Welcome to the Bible Belt, y'all -- or at least to my small and not particularly dogmatic corner of it. (If you want the real thing, you have to go farther north, to Shreveport or Monroe.) South Louisiana is famously laid-back, and while there are those who believe, for example, that Catholics are going to burn in hell because they worship the pope, most folks just want to get along. That said, part of getting along means accommodating local norms, maybe even trampling on the Constitution now and then, because, after all, what's the big deal if the fellows pray before the high school football game? It's not like anyone's making them, and, anyway, most of the kids, maybe even all of them, are Christian.

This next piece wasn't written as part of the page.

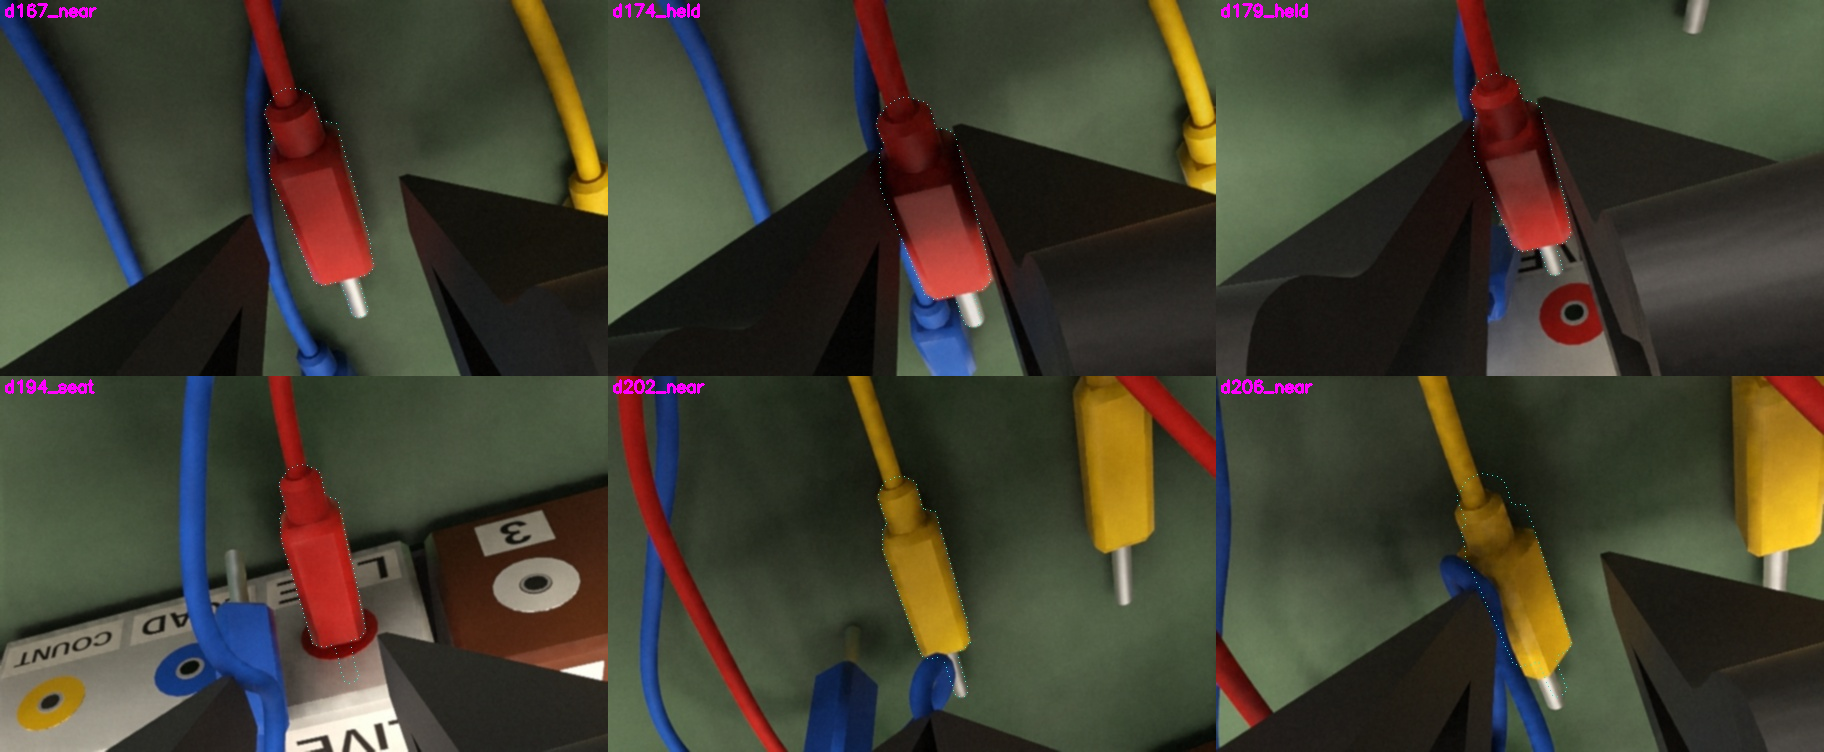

So prevalent is this last sentiment that even the Louisiana State University law school follows it, hanging an enormous Christmas wreath over its imposing neoclassical entrance every December -- to the annual protests of faculty who point out that while such a display may be constitutionally kosher, it's also, at the very least, obnoxious. But the religious sentiments don't come only from the right. In March, the Democratic governor, Kathleen Blanco, endorsed publicly sponsored prayer at Tangipahoa Parish School Board meetings. The black community, which is generally liberal, uniformly voted in favor of a state amendment banning anything that so much as hinted at the legalization of same-sex unions. It's not unusual for a preacher to start things off at political rallies, either. I attended one rally last year, where, on the steps of the state Capitol, people carrying signs that read "Leave No Millionaire Behind" and "When Clinton Lied, No One Died" bowed their heads in the name of Jesus. Not to mention that Christian ministry is a major part of what passes for rehabilitation in the state prisons.

If one common mistake liberals make is assuming that the great majority of Bible-thumping (or tapping) comes from the right, a second -- and to my mind, more important -- mistake is equating this style of religiosity with something as simple as narrow-minded ignorance. Rather, bringing God and his word as expressed in the Bible into the debate points to a profound lack of meaning and vision in our public discourse, and a searing pessimism that anyone, or any institution, in public life might put things right. It points, also, to disgust: disgust not only with our elected leaders but also with the cheapening of life around us, whether by blatant sexuality on television, soaring drug abuse, the acceptance of out-of-wedlock birth or the loss of the communal ties that once grounded us.

As far as I can tell, progressives and liberals of all stripes don't even begin to fathom the despair and confusion most ordinary Americans feel when they hear the latest violent rap song or see a billboard plastered with an image of a 16-year-old clad only in Calvin Klein underwear. The right wing of the Republican Party, on the other hand, has long understood that most Americans yearn for something nobler in our national life, but it doesn't care unless it can use frustration and despair to harvest rage, and rage to harvest votes.

What's the answer? I don't know, but it might help if our political leaders stopped spinning and, like the prophets of old, spoke the truth.

Jennifer Moses is a writer who grew up in McLean and has lived in Baton Rouge for 10 years.